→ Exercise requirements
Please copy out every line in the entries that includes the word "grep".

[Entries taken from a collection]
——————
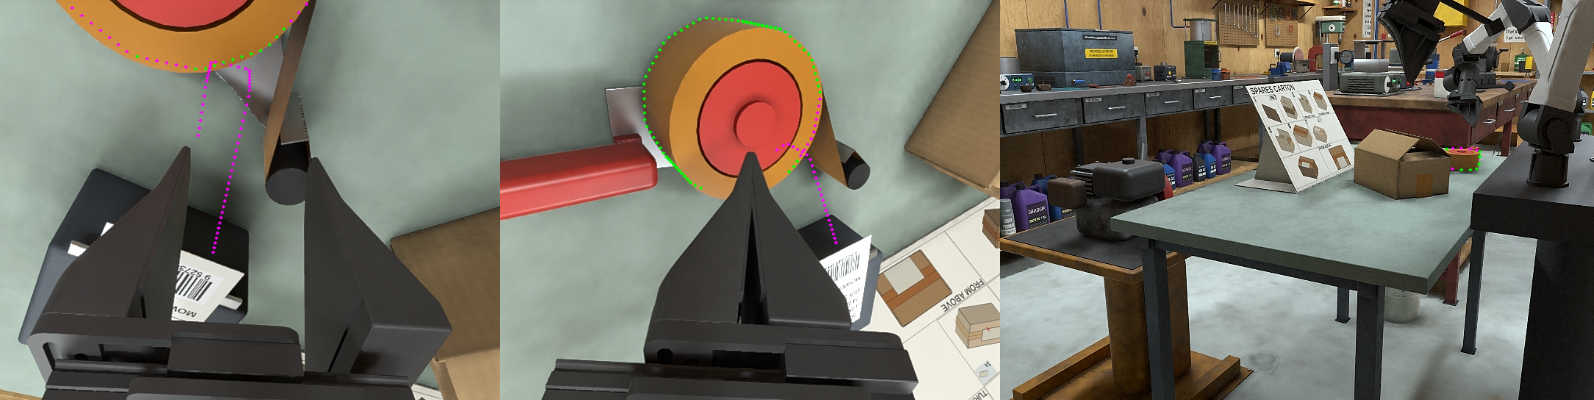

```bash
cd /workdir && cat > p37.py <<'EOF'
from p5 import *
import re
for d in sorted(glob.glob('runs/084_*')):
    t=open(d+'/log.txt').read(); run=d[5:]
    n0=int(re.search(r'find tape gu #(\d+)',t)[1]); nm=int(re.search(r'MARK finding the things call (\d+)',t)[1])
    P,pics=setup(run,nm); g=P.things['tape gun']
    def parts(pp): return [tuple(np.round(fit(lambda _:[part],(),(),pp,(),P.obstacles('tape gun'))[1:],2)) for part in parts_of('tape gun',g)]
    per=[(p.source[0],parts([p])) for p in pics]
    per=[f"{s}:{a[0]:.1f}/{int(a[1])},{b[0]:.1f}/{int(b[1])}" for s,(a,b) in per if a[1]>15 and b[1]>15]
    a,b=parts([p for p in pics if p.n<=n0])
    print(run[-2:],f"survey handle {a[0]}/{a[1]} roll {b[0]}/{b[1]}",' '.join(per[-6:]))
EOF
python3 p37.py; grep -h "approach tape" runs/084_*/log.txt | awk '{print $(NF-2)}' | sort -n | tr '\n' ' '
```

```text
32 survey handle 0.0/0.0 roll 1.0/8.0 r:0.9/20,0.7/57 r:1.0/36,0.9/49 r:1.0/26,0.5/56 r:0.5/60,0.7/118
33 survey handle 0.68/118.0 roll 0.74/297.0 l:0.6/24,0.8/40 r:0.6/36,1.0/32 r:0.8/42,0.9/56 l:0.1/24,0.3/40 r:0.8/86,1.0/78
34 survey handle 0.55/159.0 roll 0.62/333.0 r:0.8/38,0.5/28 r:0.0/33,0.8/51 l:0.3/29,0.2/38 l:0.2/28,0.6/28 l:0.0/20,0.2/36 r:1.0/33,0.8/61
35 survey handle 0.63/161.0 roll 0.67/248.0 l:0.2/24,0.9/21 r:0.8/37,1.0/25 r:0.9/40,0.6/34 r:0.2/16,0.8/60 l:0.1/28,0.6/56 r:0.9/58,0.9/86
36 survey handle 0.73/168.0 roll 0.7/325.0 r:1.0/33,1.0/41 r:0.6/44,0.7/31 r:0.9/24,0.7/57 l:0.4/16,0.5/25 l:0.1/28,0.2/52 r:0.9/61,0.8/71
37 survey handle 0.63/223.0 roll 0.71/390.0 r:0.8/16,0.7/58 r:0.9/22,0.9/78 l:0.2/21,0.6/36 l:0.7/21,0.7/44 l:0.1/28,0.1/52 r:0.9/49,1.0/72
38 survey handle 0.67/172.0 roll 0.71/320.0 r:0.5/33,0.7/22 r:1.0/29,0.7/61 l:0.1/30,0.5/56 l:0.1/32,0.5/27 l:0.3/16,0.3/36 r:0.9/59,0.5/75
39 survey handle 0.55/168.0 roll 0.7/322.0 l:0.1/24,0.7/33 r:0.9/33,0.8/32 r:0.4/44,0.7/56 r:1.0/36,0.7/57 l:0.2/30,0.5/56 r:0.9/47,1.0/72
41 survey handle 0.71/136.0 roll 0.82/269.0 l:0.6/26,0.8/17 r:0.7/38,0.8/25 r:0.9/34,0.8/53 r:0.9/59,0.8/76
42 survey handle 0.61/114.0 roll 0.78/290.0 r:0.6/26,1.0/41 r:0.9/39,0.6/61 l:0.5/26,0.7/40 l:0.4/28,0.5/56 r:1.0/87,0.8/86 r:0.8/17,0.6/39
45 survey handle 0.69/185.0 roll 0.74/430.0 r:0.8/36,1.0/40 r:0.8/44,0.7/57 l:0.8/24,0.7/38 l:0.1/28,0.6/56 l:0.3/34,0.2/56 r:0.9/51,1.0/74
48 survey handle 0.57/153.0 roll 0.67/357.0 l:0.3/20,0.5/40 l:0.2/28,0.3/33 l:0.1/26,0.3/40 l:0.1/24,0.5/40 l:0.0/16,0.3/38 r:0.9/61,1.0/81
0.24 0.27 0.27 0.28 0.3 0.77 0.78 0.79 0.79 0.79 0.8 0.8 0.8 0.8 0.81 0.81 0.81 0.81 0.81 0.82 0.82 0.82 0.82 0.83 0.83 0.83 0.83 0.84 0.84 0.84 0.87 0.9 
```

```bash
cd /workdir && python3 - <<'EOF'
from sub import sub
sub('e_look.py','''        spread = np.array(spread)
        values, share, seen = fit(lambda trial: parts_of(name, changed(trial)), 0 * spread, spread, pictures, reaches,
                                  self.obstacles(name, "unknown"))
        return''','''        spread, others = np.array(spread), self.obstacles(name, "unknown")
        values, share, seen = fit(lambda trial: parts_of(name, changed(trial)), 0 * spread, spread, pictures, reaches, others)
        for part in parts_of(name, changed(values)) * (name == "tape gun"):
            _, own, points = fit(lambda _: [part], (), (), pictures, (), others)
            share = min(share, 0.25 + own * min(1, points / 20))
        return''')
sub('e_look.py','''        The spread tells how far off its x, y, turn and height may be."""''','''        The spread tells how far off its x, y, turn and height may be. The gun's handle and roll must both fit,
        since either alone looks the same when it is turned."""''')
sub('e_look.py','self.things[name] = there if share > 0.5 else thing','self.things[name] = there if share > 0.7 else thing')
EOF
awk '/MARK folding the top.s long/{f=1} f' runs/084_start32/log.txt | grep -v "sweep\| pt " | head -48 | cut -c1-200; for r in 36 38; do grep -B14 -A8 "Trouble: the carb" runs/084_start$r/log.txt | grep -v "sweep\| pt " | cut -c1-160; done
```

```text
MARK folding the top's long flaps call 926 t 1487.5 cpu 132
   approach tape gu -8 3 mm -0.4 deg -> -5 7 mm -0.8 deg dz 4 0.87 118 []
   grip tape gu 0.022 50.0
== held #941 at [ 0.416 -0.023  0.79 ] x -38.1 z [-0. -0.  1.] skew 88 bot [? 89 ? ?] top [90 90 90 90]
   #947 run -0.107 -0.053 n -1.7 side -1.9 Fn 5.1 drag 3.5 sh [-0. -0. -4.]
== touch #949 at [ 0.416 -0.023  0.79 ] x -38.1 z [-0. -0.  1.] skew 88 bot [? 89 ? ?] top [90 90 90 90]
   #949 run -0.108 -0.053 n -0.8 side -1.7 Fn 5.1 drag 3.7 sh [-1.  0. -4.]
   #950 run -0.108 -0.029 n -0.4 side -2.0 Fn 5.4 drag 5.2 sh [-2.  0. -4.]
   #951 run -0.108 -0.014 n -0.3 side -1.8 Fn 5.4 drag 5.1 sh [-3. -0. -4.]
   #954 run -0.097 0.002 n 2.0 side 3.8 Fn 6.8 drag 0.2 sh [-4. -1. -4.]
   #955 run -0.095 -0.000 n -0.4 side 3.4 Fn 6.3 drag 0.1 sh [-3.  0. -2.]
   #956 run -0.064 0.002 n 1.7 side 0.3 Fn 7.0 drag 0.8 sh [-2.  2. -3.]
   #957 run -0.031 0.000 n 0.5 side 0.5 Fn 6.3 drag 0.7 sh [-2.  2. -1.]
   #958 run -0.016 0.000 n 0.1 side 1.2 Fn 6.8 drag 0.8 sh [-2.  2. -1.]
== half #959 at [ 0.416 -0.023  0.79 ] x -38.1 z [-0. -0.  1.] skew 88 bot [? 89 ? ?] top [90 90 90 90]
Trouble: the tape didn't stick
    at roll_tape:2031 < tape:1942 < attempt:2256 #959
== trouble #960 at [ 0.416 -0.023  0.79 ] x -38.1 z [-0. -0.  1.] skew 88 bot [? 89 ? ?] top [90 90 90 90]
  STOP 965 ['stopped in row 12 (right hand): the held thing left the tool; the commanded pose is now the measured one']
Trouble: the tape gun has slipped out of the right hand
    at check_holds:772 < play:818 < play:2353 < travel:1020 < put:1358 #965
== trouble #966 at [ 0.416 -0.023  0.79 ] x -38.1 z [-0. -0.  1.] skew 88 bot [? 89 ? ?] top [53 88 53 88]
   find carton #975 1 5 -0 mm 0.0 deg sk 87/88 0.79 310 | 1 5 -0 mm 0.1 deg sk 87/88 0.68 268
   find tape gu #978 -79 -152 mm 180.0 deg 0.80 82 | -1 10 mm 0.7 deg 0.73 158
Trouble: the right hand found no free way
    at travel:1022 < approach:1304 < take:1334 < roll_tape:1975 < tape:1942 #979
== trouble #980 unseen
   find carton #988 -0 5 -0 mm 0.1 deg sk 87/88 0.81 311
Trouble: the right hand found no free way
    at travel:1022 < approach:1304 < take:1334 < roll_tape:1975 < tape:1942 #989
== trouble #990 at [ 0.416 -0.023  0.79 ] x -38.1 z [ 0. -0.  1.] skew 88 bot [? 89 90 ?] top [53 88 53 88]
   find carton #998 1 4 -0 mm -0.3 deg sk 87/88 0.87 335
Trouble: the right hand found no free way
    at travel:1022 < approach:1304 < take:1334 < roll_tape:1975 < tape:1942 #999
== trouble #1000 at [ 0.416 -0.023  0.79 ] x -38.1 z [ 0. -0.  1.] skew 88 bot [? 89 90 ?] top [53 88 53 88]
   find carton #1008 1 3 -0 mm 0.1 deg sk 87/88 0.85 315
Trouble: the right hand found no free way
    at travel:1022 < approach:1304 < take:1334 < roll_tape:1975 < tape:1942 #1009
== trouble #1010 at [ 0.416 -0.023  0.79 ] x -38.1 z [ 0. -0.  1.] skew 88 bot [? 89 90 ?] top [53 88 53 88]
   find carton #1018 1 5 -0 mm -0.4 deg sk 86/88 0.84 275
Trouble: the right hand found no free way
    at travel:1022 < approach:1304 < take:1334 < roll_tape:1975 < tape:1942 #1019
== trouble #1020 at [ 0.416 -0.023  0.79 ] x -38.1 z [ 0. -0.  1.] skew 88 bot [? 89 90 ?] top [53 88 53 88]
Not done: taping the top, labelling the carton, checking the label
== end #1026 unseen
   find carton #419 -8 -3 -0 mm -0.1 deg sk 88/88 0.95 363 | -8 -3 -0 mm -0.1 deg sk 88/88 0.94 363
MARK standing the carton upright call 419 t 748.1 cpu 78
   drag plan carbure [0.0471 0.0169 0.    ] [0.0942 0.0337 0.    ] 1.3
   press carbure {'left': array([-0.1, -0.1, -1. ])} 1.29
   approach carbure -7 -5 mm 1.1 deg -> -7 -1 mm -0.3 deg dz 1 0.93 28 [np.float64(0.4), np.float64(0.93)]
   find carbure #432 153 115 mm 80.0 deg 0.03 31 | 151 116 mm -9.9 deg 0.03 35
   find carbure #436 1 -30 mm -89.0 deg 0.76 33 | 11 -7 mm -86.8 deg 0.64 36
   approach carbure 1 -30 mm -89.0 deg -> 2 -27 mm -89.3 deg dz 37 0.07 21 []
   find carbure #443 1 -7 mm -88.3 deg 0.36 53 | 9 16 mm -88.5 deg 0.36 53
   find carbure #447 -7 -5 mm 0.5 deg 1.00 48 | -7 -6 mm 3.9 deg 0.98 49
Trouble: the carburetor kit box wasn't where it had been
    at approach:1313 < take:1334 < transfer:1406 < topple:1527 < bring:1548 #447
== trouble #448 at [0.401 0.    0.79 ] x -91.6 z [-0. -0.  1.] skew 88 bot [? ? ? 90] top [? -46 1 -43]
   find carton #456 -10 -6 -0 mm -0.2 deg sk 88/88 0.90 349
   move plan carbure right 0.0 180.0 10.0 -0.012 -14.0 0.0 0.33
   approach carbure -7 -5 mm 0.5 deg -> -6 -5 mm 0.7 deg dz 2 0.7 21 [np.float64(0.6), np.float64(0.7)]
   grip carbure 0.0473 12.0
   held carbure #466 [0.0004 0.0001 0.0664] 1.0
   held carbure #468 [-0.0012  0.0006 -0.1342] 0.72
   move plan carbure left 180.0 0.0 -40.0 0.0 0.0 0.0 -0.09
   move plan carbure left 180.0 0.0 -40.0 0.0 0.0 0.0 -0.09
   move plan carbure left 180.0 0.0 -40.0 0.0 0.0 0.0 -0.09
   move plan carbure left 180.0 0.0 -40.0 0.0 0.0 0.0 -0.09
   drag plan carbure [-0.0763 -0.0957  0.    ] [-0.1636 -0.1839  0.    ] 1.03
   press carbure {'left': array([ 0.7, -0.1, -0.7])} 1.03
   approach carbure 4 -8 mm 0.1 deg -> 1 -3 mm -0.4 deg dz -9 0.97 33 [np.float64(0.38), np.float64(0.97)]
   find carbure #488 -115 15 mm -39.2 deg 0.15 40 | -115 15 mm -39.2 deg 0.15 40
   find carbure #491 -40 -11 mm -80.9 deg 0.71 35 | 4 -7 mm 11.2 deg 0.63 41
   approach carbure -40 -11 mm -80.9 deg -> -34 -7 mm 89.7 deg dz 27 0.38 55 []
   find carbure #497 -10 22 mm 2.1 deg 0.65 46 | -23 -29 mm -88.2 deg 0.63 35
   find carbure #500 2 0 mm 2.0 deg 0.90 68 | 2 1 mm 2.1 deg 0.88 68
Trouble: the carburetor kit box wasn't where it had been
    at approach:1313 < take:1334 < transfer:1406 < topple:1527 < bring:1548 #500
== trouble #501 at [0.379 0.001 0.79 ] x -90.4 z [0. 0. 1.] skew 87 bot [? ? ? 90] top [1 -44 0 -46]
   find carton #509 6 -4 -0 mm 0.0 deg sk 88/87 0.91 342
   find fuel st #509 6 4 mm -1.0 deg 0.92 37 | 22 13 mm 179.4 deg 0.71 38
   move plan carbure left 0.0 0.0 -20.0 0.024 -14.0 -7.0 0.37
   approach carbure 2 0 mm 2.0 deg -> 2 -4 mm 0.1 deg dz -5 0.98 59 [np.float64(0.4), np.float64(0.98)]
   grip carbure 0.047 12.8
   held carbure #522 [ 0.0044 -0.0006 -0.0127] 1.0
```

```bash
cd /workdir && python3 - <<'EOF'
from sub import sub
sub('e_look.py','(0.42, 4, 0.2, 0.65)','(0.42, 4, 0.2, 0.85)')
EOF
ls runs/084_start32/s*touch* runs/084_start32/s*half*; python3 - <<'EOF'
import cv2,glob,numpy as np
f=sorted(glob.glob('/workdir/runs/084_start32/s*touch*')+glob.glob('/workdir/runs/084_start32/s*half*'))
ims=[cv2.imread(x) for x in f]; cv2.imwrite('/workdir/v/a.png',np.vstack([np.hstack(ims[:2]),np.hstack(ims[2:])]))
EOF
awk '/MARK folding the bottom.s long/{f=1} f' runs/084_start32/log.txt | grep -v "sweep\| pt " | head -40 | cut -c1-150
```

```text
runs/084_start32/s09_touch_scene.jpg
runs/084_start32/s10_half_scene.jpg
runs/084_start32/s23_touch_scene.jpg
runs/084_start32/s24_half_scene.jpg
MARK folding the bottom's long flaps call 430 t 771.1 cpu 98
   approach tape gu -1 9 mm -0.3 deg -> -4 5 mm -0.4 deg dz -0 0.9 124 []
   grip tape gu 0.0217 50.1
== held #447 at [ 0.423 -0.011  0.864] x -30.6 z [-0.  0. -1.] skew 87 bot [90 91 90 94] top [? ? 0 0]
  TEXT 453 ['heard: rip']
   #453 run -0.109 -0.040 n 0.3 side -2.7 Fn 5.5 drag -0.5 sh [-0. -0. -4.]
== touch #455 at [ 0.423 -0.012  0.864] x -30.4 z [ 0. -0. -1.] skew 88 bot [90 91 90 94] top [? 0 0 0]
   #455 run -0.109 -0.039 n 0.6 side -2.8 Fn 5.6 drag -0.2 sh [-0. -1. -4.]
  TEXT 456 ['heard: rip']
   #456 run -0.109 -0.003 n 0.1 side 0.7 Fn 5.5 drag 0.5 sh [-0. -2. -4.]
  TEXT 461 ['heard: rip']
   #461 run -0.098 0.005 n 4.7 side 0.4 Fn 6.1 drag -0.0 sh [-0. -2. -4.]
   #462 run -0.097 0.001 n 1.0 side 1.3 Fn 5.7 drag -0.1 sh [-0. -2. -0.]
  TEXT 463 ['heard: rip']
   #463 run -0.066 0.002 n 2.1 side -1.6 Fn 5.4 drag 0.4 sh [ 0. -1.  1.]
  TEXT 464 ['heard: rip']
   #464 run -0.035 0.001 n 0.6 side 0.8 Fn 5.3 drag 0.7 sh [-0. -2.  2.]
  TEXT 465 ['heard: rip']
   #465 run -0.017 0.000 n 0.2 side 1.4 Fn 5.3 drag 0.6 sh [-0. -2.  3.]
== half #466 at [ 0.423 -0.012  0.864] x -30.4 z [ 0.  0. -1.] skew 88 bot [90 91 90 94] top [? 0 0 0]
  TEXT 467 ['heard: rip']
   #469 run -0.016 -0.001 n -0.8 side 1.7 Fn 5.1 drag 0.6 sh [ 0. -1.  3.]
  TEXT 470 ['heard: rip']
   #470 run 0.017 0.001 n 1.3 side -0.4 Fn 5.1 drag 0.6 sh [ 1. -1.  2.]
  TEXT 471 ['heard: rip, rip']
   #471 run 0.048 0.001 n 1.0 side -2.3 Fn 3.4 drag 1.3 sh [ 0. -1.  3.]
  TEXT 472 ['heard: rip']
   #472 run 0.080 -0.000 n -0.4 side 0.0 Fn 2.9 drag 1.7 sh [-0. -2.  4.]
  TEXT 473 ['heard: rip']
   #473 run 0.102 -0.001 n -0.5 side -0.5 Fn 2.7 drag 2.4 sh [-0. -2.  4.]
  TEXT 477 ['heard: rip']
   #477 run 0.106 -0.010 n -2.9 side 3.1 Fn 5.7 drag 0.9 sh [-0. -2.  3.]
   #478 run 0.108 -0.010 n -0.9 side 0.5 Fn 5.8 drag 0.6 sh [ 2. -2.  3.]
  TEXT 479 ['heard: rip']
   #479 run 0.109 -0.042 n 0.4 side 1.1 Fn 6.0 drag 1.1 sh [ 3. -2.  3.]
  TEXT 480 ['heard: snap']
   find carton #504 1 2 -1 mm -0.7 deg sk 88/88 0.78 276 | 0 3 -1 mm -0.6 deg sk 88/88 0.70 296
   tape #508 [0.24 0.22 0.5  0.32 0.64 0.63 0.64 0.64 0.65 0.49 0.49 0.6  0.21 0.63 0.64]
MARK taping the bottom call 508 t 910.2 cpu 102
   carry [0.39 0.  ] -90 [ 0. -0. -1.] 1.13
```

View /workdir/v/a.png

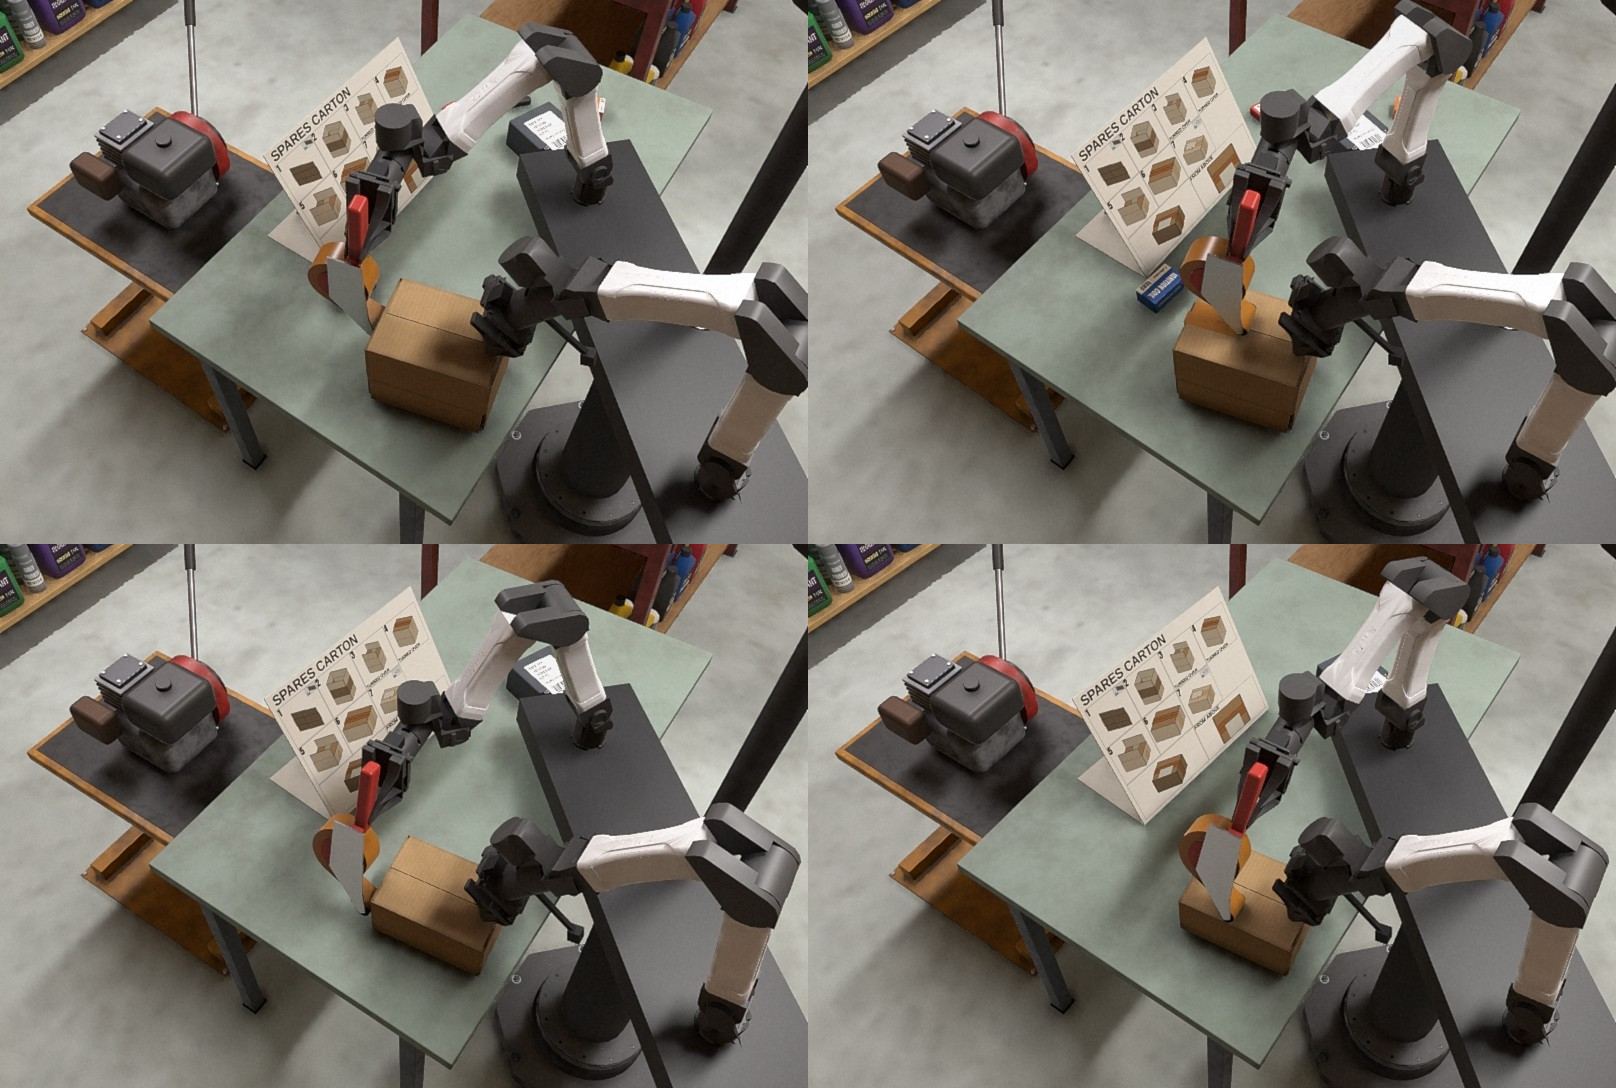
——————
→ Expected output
python3 p37.py; grep -h "approach tape" runs/084_*/log.txt | awk '{print $(NF-2)}' | sort -n | tr '\n' ' '
awk '/MARK folding the top.s long/{f=1} f' runs/084_start32/log.txt | grep -v "sweep\| pt " | head -48 | cut -c1-200; for r in 36 38; do grep -B14 -A8 "Trouble: the carb" runs/084_start$r/log.txt | grep -v "sweep\| pt " | cut -c1-160; done
awk '/MARK folding the bottom.s long/{f=1} f' runs/084_start32/log.txt | grep -v "sweep\| pt " | head -40 | cut -c1-150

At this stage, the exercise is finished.